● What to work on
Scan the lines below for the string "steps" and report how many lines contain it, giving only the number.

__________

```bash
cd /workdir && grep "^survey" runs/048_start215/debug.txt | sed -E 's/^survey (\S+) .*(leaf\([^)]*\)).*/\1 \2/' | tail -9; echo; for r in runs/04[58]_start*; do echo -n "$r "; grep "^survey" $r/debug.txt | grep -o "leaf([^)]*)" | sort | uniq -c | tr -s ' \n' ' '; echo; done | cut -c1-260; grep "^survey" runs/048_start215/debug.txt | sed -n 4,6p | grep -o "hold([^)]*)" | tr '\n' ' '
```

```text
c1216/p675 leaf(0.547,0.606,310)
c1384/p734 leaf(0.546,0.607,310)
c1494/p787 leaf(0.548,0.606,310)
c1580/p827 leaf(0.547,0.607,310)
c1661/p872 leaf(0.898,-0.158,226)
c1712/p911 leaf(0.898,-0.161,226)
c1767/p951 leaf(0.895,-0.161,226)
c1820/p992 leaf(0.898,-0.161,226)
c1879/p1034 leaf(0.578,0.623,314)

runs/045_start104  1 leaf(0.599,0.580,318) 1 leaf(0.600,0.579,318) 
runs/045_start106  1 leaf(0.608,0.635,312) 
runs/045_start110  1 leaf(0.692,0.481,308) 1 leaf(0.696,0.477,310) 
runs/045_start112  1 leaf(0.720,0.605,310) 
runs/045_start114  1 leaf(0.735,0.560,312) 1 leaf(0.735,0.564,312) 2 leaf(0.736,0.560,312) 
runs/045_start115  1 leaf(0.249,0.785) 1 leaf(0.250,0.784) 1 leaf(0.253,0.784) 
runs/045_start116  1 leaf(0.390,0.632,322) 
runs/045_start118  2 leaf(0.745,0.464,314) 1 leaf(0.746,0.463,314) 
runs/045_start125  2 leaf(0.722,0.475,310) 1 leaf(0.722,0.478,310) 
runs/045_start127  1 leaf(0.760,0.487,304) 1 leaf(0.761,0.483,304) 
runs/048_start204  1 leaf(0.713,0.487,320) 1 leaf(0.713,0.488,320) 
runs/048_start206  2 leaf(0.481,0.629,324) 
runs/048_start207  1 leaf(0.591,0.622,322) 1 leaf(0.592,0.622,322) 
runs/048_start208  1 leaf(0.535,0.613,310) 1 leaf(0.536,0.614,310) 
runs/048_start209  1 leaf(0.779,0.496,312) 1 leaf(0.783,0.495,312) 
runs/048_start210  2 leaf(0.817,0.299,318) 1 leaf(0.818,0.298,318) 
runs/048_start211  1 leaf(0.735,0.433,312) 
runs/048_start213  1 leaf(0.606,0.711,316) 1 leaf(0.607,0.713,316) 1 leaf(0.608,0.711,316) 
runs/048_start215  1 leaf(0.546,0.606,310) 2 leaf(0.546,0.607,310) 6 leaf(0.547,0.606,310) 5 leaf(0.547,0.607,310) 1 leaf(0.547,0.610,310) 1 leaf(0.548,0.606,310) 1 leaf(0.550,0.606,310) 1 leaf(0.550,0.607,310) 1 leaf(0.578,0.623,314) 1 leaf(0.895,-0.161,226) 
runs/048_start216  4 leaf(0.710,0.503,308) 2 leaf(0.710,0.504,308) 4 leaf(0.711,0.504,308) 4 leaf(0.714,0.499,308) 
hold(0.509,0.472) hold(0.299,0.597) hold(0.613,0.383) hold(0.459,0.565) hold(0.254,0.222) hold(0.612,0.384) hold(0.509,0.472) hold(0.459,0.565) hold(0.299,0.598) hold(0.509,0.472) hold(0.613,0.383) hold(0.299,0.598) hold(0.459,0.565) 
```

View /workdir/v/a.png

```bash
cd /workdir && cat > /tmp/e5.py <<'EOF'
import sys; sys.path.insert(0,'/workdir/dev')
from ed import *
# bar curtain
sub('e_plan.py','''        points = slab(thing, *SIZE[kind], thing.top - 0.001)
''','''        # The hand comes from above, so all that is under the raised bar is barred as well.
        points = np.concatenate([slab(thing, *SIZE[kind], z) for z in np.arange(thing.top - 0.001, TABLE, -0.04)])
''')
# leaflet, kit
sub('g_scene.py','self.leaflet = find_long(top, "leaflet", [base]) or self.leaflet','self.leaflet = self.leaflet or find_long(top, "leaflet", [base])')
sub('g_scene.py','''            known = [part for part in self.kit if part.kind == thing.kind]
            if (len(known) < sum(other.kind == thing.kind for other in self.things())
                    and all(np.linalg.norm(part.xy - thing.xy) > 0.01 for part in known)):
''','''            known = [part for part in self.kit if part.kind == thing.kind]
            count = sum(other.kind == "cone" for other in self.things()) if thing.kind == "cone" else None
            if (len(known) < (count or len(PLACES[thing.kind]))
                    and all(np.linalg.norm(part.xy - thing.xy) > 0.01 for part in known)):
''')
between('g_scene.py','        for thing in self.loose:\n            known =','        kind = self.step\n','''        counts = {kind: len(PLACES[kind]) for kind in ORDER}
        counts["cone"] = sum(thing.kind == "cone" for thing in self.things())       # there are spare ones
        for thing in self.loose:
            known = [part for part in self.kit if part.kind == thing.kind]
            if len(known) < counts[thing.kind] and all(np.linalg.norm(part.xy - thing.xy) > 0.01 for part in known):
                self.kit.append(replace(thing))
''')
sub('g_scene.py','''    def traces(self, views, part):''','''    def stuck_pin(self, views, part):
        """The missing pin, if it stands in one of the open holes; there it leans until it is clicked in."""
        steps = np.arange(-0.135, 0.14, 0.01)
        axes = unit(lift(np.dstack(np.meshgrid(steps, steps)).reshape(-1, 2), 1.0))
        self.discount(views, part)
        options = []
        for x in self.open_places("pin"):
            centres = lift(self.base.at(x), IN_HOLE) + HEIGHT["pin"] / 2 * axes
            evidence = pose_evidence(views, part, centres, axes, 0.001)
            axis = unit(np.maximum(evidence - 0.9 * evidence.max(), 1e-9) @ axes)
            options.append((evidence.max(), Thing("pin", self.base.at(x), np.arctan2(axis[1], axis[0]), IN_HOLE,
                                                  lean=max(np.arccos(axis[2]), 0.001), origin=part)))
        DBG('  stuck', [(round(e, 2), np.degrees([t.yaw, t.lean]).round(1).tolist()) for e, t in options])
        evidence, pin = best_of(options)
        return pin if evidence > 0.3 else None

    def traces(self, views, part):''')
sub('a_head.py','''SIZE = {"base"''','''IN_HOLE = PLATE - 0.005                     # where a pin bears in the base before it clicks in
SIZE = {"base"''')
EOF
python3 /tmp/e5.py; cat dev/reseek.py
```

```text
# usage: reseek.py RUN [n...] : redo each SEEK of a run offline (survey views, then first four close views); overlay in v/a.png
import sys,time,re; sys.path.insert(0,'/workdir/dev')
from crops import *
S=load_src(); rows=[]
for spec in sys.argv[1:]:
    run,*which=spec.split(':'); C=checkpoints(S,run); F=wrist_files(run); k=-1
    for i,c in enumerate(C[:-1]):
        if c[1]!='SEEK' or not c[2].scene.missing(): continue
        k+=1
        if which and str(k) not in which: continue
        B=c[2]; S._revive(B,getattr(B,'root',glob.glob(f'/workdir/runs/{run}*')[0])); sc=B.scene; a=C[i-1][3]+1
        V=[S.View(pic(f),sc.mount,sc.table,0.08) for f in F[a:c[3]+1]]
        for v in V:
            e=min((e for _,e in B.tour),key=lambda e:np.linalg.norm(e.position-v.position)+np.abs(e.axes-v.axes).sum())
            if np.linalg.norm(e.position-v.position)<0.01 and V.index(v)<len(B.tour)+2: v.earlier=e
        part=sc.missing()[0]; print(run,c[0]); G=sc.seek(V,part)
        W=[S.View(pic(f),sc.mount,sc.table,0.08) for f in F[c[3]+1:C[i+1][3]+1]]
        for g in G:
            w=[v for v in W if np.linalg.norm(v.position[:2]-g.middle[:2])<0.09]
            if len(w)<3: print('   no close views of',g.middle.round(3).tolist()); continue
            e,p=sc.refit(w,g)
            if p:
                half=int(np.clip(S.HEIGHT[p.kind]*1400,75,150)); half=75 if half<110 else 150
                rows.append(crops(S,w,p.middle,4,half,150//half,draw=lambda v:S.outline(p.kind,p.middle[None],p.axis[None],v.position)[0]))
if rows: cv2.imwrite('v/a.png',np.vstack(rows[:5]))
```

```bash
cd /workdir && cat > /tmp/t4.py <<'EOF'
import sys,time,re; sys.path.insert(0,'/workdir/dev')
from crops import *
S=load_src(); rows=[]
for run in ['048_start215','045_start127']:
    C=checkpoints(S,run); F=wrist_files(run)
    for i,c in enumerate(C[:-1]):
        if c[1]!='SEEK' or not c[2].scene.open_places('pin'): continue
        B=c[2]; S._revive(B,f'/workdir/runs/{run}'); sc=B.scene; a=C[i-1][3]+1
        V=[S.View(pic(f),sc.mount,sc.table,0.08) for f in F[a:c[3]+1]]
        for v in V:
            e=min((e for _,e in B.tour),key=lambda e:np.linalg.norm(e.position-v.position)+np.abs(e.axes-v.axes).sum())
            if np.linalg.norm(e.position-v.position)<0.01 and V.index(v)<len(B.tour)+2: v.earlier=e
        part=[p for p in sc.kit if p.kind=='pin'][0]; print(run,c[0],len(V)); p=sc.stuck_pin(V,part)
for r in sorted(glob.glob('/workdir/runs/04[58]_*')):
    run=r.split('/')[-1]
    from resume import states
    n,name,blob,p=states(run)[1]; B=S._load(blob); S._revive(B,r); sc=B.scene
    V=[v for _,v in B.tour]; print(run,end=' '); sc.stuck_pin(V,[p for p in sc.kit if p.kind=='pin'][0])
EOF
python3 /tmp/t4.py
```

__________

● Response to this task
2